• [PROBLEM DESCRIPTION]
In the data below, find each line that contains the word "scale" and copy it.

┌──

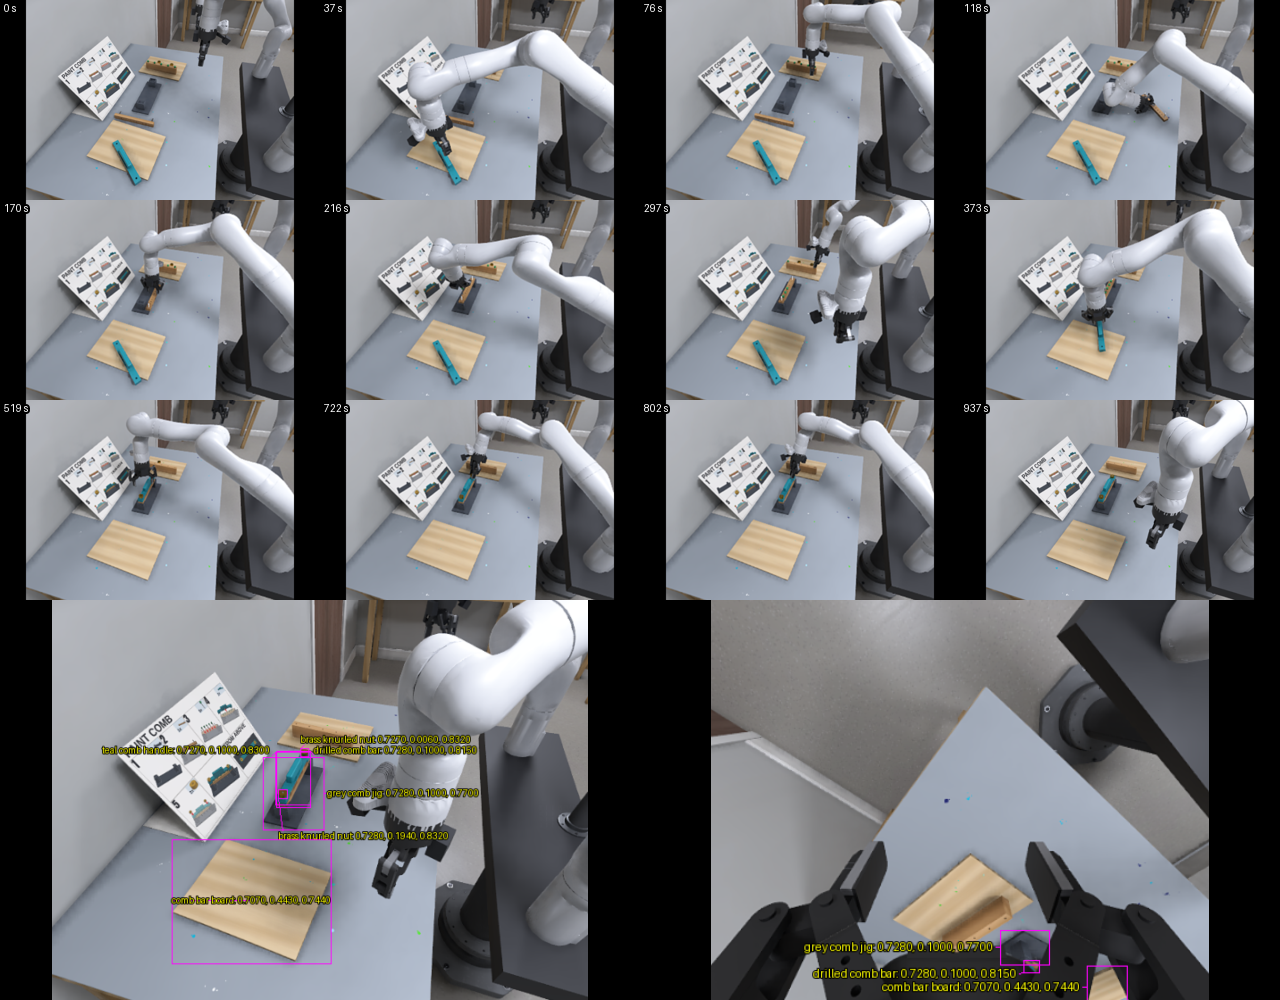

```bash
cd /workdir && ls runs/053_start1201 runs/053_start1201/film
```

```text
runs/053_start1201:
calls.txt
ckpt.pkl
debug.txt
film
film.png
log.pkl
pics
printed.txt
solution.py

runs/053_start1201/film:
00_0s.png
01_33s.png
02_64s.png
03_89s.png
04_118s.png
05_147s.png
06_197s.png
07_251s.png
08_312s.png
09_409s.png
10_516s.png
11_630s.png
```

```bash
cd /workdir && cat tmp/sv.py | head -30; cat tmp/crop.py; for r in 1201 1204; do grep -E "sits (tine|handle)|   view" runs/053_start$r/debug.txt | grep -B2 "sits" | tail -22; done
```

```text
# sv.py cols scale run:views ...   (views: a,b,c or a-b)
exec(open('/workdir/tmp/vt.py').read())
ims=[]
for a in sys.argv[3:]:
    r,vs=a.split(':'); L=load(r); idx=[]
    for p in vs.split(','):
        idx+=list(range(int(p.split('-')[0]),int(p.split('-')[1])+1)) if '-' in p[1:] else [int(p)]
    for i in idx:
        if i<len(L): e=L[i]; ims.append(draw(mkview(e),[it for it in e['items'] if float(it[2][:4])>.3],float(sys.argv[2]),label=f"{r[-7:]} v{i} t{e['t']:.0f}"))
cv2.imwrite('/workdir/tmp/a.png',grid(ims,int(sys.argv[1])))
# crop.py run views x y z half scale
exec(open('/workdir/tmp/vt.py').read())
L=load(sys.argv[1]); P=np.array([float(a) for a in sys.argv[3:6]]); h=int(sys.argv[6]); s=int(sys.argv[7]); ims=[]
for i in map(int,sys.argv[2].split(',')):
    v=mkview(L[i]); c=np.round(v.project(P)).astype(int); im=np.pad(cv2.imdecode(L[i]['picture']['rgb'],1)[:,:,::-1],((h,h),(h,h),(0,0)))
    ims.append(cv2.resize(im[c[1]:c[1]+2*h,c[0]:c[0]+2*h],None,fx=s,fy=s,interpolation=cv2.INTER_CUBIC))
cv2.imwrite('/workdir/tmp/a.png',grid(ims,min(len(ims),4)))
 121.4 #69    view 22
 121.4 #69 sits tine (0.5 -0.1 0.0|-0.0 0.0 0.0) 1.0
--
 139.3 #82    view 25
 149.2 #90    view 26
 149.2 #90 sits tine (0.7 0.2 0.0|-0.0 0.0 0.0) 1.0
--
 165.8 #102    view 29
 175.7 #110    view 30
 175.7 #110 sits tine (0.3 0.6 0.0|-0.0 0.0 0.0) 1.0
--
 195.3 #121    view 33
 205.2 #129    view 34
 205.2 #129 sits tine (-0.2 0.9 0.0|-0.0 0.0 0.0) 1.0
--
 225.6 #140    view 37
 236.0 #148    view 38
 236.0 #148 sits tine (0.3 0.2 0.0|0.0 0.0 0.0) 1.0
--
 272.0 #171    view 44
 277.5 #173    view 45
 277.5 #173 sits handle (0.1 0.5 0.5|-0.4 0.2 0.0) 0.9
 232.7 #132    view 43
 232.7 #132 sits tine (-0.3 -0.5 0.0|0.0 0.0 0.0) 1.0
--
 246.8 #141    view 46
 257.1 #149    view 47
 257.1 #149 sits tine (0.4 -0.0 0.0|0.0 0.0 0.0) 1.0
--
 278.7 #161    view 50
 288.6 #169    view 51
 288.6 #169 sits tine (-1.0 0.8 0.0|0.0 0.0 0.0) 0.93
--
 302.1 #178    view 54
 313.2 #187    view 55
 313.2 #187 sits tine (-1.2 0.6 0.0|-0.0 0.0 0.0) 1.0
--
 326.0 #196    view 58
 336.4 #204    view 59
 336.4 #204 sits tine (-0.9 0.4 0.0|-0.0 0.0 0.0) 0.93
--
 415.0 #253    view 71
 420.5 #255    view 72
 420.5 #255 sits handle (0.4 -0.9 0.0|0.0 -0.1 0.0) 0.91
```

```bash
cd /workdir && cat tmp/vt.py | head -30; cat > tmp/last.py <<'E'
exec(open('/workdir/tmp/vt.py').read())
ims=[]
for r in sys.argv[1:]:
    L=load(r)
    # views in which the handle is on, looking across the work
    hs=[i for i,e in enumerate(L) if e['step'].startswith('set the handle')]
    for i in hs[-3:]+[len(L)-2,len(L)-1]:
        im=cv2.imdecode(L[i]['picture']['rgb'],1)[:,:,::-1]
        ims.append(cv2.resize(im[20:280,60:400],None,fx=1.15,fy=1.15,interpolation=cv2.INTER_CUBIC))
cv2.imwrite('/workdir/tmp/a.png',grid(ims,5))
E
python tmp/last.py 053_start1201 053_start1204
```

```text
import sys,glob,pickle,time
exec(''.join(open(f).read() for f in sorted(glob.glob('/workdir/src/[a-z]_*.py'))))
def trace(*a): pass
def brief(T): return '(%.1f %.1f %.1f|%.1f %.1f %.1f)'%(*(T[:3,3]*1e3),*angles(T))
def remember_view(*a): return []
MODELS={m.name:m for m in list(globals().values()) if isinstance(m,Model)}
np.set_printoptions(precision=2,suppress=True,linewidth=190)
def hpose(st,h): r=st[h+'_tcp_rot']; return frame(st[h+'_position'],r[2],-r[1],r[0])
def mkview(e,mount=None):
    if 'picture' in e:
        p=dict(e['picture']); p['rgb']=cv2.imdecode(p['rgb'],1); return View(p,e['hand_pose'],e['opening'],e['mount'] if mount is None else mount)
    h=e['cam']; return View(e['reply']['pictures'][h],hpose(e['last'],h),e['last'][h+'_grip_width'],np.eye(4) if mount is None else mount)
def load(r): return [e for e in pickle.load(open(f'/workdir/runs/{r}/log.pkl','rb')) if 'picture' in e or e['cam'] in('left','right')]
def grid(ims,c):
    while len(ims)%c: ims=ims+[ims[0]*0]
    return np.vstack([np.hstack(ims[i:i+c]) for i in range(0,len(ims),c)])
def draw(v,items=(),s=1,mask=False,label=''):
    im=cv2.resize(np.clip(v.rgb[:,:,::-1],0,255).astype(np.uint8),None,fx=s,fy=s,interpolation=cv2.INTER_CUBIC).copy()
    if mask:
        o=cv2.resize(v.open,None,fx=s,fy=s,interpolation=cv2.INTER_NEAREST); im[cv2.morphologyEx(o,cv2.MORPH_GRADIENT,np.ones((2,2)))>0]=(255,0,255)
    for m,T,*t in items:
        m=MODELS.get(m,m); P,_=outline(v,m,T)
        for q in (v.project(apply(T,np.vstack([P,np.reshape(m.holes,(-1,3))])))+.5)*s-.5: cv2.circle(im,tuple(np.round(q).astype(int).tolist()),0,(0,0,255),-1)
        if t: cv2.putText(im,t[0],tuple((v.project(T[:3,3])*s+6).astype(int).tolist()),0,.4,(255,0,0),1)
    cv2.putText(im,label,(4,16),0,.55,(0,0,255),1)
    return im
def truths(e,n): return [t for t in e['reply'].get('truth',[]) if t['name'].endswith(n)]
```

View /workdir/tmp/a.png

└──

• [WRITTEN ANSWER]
# sv.py cols scale run:views ...   (views: a,b,c or a-b)
# crop.py run views x y z half scale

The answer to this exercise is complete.